Dec 06, 2008 02:44
Dear annoying roomie,
I'm going to make a simple list for you. Hopefully you can comprehend.
1. It is VERY annoying when you eat all my food and I'm not allowed to touch yours. It is even more annoying when you use all my shit to make goodies for your boyfriend, and I'm not allowed to eat any. Stop giving him my containers and my tools!
2. I am NOT the cleanest person. But. The floor does NOT need to be vacuumed every night, nor do dishes have to be washed immediately after eating.
3. The unopened water bottle that sits on MY desk with, oh, WATER, in it should NOT annoy you.
4. You moved out of a $1300 apartment because you wanted to go home.

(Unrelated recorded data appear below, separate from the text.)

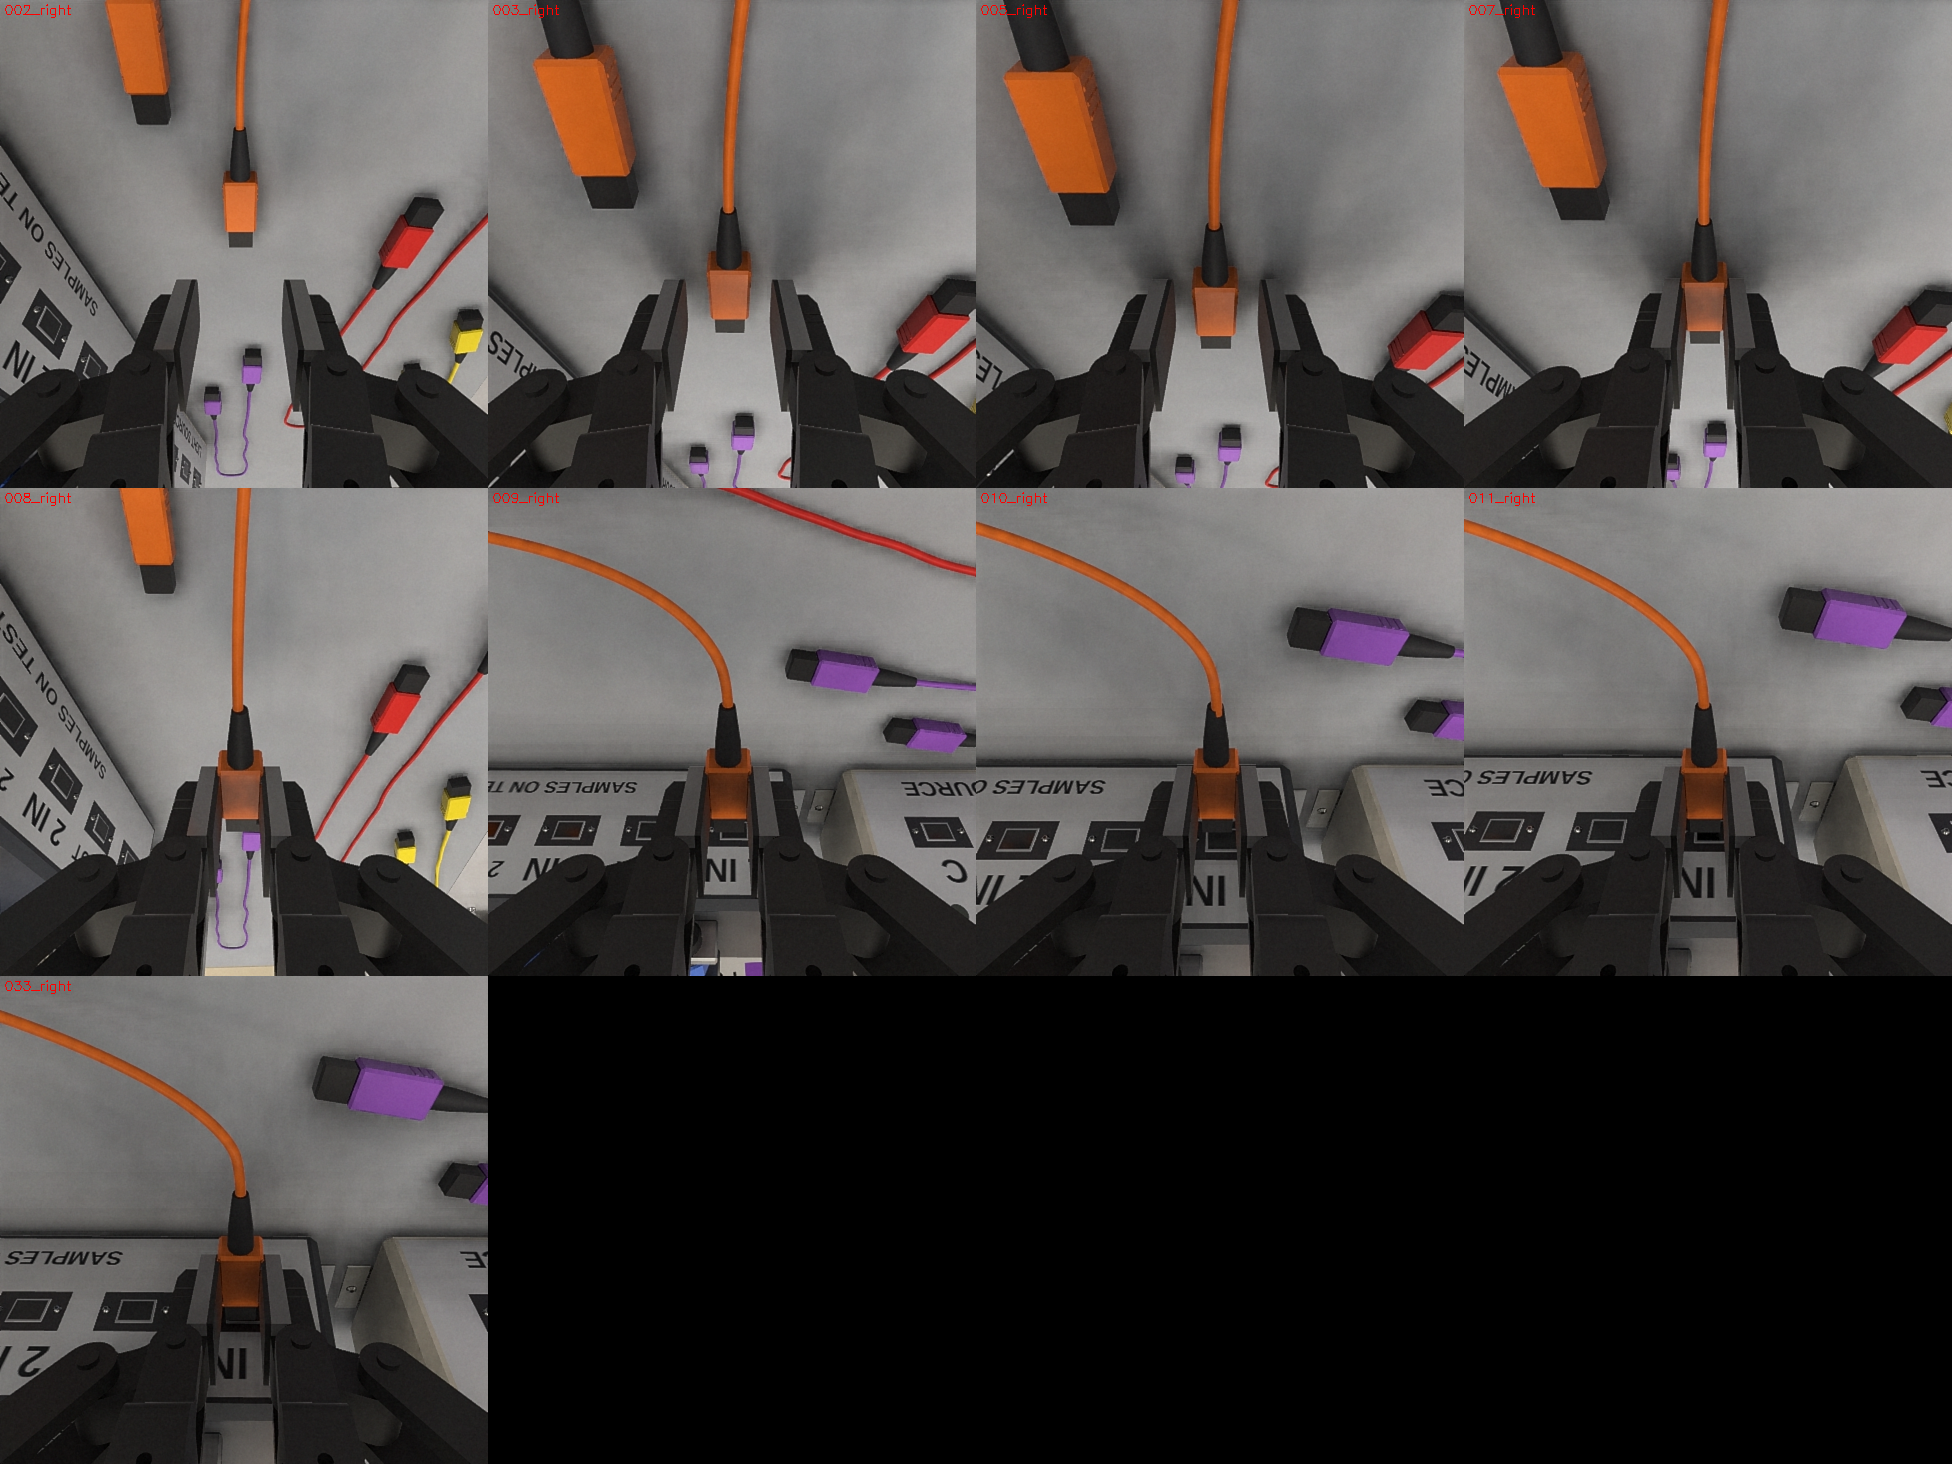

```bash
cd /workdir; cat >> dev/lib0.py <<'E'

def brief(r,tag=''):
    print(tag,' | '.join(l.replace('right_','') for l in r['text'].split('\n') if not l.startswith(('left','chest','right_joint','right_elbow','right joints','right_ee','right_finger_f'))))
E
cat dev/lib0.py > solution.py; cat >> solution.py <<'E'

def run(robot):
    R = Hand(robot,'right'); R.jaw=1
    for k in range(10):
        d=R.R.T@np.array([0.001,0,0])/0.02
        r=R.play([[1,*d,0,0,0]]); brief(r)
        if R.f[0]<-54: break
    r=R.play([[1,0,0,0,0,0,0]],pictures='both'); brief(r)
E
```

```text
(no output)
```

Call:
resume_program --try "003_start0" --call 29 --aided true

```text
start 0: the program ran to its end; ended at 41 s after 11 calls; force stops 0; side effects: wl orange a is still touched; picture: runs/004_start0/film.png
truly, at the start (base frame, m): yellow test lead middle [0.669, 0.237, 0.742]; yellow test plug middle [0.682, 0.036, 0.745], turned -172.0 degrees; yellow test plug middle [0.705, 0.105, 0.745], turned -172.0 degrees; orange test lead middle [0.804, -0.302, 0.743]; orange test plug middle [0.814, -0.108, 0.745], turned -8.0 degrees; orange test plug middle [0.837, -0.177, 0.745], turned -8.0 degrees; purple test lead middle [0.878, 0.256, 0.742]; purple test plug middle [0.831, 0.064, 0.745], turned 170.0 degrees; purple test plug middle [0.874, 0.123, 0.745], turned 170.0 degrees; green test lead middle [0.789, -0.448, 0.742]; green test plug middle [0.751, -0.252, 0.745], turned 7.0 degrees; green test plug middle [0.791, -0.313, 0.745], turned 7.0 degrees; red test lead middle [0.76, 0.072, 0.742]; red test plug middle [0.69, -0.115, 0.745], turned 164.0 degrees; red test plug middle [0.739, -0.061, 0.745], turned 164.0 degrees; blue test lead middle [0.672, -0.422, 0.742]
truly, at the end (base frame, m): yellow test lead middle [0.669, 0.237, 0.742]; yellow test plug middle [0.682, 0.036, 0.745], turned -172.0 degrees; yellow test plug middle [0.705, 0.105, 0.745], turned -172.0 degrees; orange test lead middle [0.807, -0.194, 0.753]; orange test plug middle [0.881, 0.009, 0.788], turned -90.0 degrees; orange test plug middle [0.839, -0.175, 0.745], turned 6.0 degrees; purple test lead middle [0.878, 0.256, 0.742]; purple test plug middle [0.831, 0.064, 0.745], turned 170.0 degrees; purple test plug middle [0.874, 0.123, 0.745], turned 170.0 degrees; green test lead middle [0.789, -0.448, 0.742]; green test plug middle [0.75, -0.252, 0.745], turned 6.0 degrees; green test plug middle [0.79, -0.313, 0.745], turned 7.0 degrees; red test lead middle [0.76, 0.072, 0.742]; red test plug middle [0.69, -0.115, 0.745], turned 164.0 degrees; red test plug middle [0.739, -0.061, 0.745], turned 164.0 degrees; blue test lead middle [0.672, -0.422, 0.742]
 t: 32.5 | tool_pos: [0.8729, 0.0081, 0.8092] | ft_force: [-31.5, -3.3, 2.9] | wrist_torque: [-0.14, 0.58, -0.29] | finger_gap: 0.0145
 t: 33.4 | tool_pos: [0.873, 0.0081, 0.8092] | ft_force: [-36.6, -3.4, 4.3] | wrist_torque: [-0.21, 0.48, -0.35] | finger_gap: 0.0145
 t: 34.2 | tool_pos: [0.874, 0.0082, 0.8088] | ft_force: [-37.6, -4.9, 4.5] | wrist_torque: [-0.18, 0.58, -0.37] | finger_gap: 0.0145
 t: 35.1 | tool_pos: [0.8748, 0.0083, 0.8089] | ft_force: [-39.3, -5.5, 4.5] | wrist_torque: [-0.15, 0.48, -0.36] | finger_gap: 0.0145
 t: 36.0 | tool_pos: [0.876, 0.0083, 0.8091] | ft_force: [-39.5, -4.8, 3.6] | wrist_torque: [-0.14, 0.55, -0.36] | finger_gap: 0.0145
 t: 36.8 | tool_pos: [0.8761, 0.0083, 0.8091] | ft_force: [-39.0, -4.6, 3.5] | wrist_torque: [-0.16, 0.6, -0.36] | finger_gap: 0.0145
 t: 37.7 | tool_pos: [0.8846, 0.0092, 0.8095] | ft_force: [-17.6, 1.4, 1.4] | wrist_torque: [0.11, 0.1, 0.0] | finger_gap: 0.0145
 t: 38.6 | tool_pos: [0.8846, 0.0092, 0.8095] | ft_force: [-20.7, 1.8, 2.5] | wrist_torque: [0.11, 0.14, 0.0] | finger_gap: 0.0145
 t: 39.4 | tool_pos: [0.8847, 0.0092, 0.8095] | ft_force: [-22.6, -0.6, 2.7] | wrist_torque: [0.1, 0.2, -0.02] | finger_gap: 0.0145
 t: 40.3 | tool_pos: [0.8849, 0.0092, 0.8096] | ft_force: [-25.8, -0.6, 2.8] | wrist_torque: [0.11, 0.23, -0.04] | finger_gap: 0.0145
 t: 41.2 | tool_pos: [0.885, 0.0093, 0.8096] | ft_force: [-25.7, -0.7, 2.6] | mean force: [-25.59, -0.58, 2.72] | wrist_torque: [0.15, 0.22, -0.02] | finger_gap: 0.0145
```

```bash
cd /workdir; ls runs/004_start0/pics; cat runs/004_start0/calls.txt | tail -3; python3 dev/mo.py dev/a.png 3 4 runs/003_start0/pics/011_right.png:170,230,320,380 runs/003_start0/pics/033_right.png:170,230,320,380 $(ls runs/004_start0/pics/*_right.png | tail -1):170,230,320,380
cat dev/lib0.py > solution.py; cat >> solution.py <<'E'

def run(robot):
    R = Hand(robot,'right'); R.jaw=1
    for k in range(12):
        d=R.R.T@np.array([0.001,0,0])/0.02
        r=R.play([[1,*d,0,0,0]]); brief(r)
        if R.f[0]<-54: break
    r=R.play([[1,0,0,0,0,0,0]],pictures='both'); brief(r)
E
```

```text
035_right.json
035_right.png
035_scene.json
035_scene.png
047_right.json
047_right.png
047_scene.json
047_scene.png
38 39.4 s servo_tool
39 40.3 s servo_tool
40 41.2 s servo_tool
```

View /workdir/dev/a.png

You dropped out of this semester, leaving me to pay utilities and cable by myself. Granted, you did pay your half until I found a new roommate.
5. It is very annoying when you "drop in" unannounced, turn the heat way up, and bitch I only have beer and water in the fridge. YOU DO NOT LIVE HERE OR PAY FOR HEAT, AND I COME FROM A COLD PLACE, SO I LIKE THE COLD. AND I LIKE BEER. SO SUE ME.
6. You do not like animals. I like animals. So I waited until you left to bring my cat. And yet you're still annoyed about my cat, and YOU DO NOT LIVE HERE.
7. Okay, seriously, YOU DO NOT LIVE HERE. You don't have a right to bitch when you drop in UNANNOUNCED to bitch that my boyfriend is taking a nap IN MYYYY BED.
8. Stop leaving your clothes on the bathroom floor. Seriously, it's fucking annoying.
9. Contrary to popular belief, I DO STUDY. I AM NOT YOU. I happen to be relatively smart, and study in my major's library, quite often.
10. Listen, I understand that your mother recently passed away, and it was unexpected. Trust me, I understand. So stop telling your friends I don't. At least you didn't have to see it. I DO understand, because I've seen my own father die. So don't pull the "no1 understandz meee" shit. I DO understand, I KNOW what it's like, I'VE DEALT with it. I SAW him die. So please, lay off the fucking "woe is me". Woe is everyone, and I don't care if I'm cold, I don't appreciate you telling your friends I "try to understand her situation but can't". I understand more than your rich PradaVuitton girlfriends do.
11. Stop saying I'm lucky to have money. I was lucky enough to have my dad DIE and leave me money. I'd trade it anytime to get him back, don't you worry. I'd cut off my left leg, too. Also, don't bitch that you worked 60 hours in two weeks. I work 80 hours a week EVERY week during the summer, doing two jobs. Up at 7am, in bed at 1am. IN A FACTORY. I have money because I work my ass off. ALSO, if you want money, YOU DO NOT NEED TO BUY A TRIP TO IRELAND AND CARIBBEAN, FRONT ROW SEATS TO SEE NOTRE DAME, TICKETS TO SEE THE NEW YORK GIANTS AND YANKEES, AND TWO PAIRS OF UGGS.
12. Okay, this is seriously not cool. You decided NOT to tell me you were MOVING BACK IN. YOU CANNOT MOVE BACK IN WHEN MY NEW ROOMMATE IS MOVING IN. I DON'T CARE IF YOU STILL "OWN" HALF THE APARTMENT, I REFUSE TO LIVE WITH YOU AGAIN. YOU CANNOT KICK MY NEW ROOMMATE OUT (who's parents live in MICHIGAN and we're in PHILADELPHIA) BECAUSE YOU'RE A BITCH. I WILL move out, and take all my shit. So you will NOT have furniture, television, or internet. So let's make this easy, and you STAY out.
No love EVER,
Me
PS: Drunk girls are NOT attractive. You being drunk and puking is rather disgusting by my standards.
PPS: Stop tanning. You're a white girl, and people confuse you for mulatto. And you're getting sun spots.